Ce hors-série "Commerce équitable : des échanges de valeurs" est distribué gratuitement avec le journal Libération du vendredi 3 mai.

En exclusivité, découvrez l'interview d'Olivier de Schutter qui pose le contexte :

  

Selon l’Organisation des Nations unies pour l’alimentation et l’agriculture (FAO), 870 millions de personnes dans le monde n’ont pas mangé à leur faim sur la période 2010-2012, que démontre ce chiffre ?

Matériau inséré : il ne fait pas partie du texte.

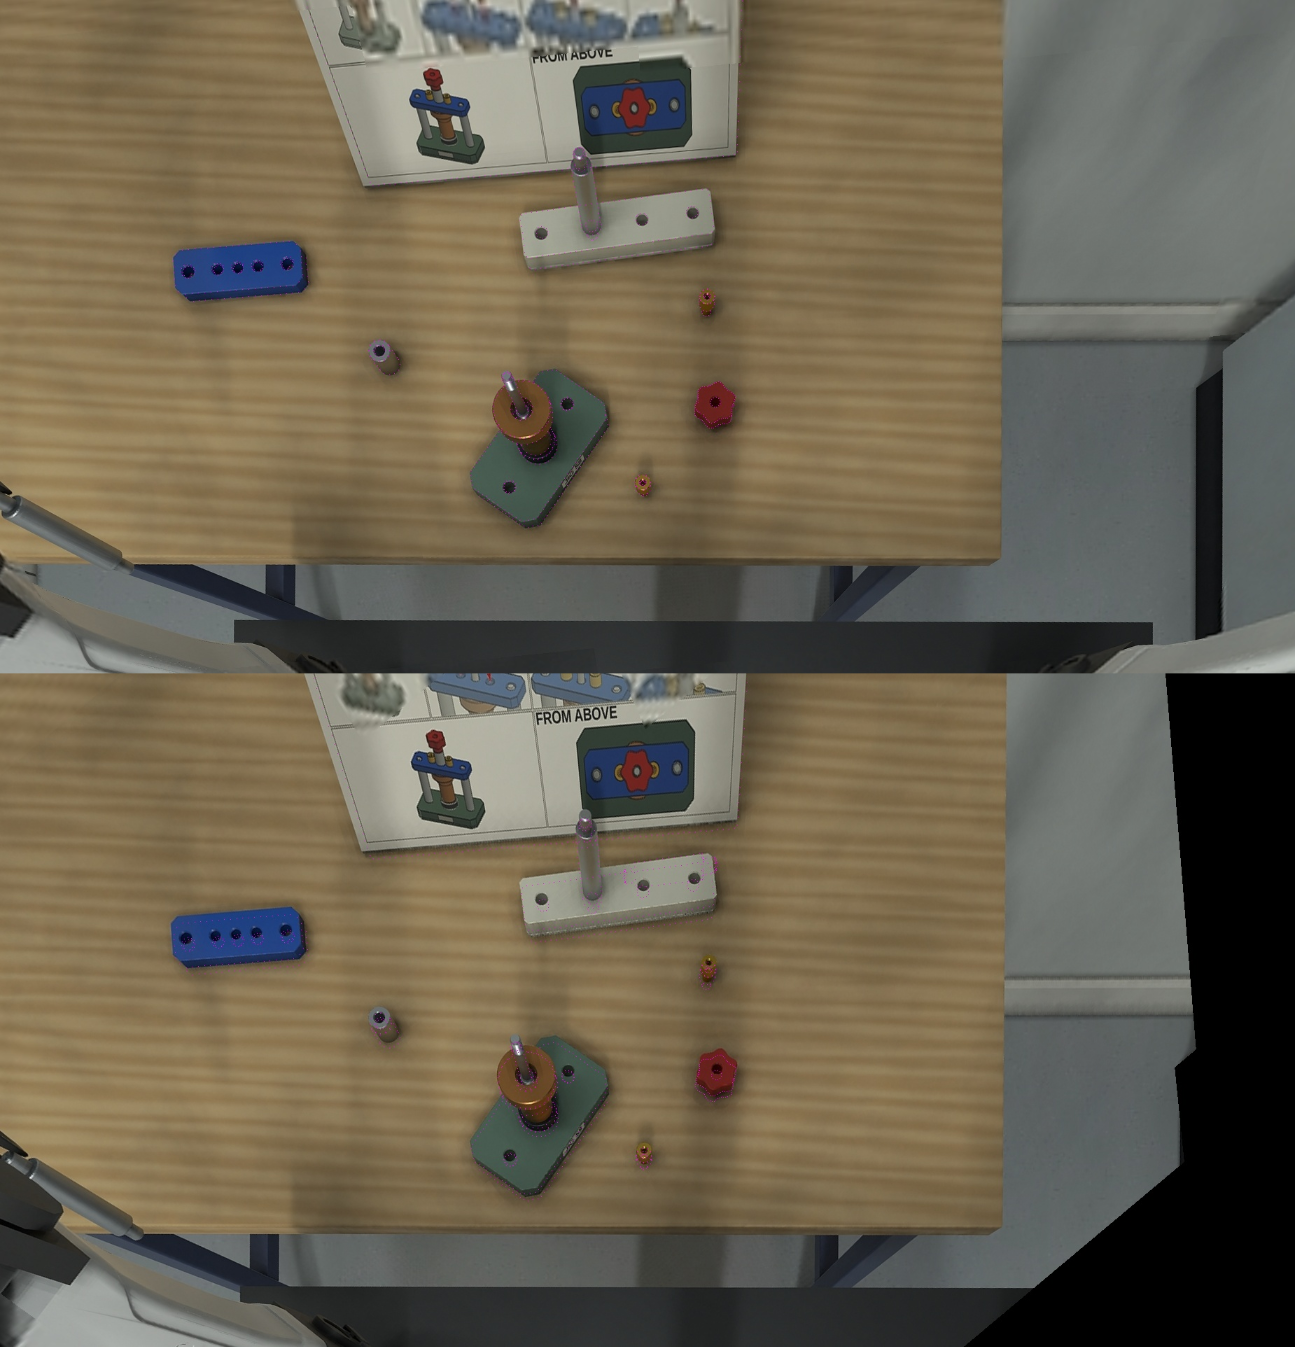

Olivier de Schutter : Mettons d’abord ce chiffre en perspective. Le problème majeur aujourd’hui n’est pas celui de la sous-alimentation –bien qu’il soit réel– mais celui de la malnutrition, c’est-à-dire de régimes alimentaires qui sont trop pauvres en certains micronutriments essentiels. La malnutrition concerne plus du quart de l’humanité, soit près de deux milliards de personnes. Cela dit, pour bien comprendre le problème de la faim, il faut partir de la question : Qui sont les affamés ? Or, la majorité de ces 870 millions de personnes est très pauvre et vit dans des zones rurales. Ce sont des petits producteurs, pour lesquels on n’a pas assez investi au cours des trente dernières années. Je suis critique à l’égard des résultats obtenus jusqu’à présent. Je considère en effet que les questions de justice sociale et de protection des petits paysans n’ont pas été suffisamment mises en avant dans la définition des règles du commerce international. Ces dernières ont surtout bénéficié à l’agro-export et aux grands producteurs, en aucun cas aux petits producteurs car non seulement leur accès au marché n’a pas été facilité, mais ils ont aussi été victimes de dumping sur leur propre marché, ce qui les a très souvent menés à la ruine et les a confinés à l’agriculture de subsistance. C’est cette logique qu’il faut essayer maintenant de remettre en cause.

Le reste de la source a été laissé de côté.